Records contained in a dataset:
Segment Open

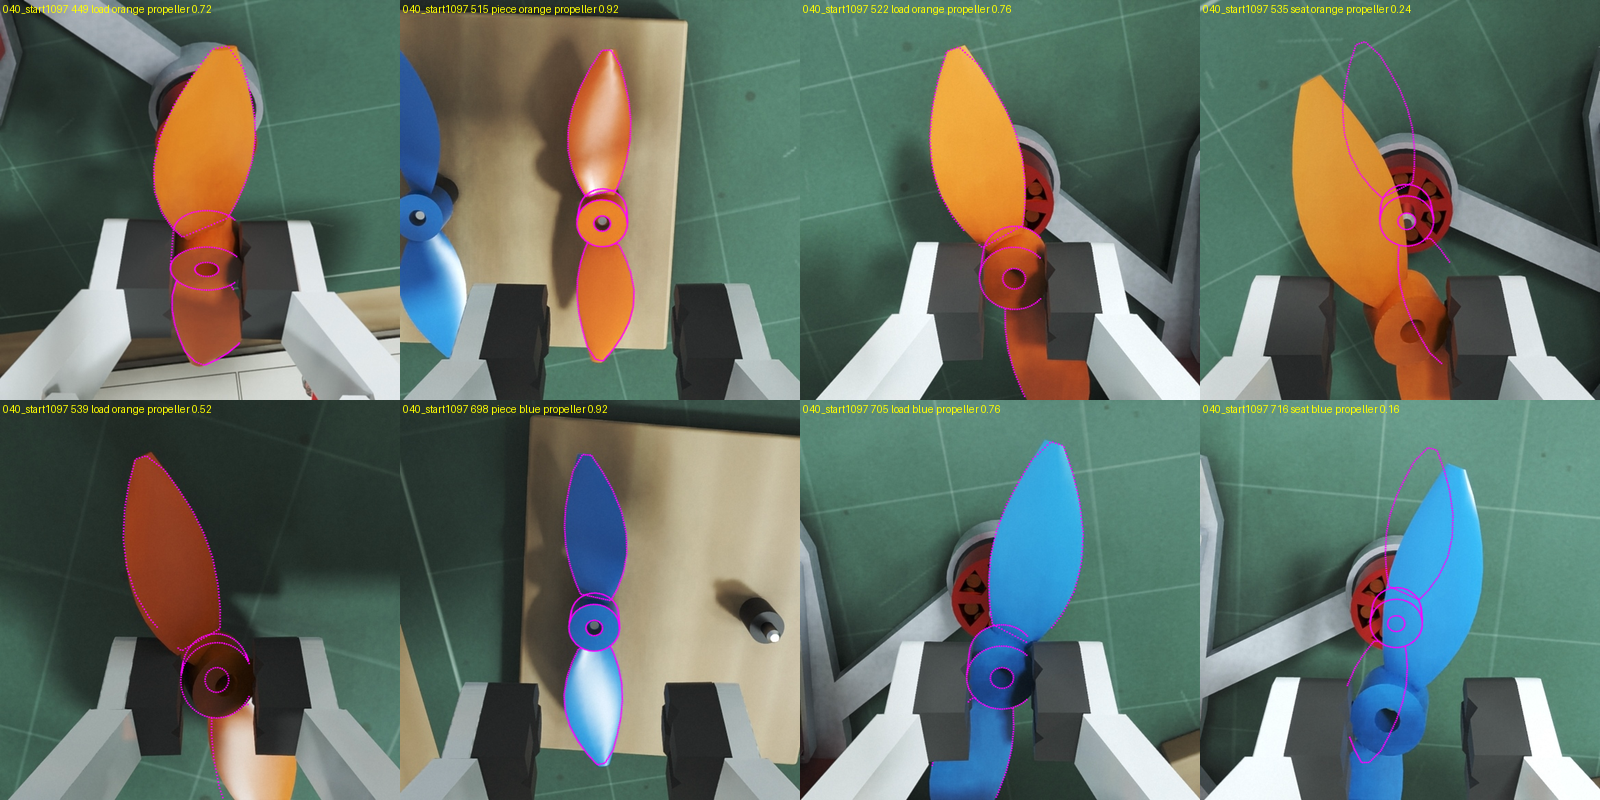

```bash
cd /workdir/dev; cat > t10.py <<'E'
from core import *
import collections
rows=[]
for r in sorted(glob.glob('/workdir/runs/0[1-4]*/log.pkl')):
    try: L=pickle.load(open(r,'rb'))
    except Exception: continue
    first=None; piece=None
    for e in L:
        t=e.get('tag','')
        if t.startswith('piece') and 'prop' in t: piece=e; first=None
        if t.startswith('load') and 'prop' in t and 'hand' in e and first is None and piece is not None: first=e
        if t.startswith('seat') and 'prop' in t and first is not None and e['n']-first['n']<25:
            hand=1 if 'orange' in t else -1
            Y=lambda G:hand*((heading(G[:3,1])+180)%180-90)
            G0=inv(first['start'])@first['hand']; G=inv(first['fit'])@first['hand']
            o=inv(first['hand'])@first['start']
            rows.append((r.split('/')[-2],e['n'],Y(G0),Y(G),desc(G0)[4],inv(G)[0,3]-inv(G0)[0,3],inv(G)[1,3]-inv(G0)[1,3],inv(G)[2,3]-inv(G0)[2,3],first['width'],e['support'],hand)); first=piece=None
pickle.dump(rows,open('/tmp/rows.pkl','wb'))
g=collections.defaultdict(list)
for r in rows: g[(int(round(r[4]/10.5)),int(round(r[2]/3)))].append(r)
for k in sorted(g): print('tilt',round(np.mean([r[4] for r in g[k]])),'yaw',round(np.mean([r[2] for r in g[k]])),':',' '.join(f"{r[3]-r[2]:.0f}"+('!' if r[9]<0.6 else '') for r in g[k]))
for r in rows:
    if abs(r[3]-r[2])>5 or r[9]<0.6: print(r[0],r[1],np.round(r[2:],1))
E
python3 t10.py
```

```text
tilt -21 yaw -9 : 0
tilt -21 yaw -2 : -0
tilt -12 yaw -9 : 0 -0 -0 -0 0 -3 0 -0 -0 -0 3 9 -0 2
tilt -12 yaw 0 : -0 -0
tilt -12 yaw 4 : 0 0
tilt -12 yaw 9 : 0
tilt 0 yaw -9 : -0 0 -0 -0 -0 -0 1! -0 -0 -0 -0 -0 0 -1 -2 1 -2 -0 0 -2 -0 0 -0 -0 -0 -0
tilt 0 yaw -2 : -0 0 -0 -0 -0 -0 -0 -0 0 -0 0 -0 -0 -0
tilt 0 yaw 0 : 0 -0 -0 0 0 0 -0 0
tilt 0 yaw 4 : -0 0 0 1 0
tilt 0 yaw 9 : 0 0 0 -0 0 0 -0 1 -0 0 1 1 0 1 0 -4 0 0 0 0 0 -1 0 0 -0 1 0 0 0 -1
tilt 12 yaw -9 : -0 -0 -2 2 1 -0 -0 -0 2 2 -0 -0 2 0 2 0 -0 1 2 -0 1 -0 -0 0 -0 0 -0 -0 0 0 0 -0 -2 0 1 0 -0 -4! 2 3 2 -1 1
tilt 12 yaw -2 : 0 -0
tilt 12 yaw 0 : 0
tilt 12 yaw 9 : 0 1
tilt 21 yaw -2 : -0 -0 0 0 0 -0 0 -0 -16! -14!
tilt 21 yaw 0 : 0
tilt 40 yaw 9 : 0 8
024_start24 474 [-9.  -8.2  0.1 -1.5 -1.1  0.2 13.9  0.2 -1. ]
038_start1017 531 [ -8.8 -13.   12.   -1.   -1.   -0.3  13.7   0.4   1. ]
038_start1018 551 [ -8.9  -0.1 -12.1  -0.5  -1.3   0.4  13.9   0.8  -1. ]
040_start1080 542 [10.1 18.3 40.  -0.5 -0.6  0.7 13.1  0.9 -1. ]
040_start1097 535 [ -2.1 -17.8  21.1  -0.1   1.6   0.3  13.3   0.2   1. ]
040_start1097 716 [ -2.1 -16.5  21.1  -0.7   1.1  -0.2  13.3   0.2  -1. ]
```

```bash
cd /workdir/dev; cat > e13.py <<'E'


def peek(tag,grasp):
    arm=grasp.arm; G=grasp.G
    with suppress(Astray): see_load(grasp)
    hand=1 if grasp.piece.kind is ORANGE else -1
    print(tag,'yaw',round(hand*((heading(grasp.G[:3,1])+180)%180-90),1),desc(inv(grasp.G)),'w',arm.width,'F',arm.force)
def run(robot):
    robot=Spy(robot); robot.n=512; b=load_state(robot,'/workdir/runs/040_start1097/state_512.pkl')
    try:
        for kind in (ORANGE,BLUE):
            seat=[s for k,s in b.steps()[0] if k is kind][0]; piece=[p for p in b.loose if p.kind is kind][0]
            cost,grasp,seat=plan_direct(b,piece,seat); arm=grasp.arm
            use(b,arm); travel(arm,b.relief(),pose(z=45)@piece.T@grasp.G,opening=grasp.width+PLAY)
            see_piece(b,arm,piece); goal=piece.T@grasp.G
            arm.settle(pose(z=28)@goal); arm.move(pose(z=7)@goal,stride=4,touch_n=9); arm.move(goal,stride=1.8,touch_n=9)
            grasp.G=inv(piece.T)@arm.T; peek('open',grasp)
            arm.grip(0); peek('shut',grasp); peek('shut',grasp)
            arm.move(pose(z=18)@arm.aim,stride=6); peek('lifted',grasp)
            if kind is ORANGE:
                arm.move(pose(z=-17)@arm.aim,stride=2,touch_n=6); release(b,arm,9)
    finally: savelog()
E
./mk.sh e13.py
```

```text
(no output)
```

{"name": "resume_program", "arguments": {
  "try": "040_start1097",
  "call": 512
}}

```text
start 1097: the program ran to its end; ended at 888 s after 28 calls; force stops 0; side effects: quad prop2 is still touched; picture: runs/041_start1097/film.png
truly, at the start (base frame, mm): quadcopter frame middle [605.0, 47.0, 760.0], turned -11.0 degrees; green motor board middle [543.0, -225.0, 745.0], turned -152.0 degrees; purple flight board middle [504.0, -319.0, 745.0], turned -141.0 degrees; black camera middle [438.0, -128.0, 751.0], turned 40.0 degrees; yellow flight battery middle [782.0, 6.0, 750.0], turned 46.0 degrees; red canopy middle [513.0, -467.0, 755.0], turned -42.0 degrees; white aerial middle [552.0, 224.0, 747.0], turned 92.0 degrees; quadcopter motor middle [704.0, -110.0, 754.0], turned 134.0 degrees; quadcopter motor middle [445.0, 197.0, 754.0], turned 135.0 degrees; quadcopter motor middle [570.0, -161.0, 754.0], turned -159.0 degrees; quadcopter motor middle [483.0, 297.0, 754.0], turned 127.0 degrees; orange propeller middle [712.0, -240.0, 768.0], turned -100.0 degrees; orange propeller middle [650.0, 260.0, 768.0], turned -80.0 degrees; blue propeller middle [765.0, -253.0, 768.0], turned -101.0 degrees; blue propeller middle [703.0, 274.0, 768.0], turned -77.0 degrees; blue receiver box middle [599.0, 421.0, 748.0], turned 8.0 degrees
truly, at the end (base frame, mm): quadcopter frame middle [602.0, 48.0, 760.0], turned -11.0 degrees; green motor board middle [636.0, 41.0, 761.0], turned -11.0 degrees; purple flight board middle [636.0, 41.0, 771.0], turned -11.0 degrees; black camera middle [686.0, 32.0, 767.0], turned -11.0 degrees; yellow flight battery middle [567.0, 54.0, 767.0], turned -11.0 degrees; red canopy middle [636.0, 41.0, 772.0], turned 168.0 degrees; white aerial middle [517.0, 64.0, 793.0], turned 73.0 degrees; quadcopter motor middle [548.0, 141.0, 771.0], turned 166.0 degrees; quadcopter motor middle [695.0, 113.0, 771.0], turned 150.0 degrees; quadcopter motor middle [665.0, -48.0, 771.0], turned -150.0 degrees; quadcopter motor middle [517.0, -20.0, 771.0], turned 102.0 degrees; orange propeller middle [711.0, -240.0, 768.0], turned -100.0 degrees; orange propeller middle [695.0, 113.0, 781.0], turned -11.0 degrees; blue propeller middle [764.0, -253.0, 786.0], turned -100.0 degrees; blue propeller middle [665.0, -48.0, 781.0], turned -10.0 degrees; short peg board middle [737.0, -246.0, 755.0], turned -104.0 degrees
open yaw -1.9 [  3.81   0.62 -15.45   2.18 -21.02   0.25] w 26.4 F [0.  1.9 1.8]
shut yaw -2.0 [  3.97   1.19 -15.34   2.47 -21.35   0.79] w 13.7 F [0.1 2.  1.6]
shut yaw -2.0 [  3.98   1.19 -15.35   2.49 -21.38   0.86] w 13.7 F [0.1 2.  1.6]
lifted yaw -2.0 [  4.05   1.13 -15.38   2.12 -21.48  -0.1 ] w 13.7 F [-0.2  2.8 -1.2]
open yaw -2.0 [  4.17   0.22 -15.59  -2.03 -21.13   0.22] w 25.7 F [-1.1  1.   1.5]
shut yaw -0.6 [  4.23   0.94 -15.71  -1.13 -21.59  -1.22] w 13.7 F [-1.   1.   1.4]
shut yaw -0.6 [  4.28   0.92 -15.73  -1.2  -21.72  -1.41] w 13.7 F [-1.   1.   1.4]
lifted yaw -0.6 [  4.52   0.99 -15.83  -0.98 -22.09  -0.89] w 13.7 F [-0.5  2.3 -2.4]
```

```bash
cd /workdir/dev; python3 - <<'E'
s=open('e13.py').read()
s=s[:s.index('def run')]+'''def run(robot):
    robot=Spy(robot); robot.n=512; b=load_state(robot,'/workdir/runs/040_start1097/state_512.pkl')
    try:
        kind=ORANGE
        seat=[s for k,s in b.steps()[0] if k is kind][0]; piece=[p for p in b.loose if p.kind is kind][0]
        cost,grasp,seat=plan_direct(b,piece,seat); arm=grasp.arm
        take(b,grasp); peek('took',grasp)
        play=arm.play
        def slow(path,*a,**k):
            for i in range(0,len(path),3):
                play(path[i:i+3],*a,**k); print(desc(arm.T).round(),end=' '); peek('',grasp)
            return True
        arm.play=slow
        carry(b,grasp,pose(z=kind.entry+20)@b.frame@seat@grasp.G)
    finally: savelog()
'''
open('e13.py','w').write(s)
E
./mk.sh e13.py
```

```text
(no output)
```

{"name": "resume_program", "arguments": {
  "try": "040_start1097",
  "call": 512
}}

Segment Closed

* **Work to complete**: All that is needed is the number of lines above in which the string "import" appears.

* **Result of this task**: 2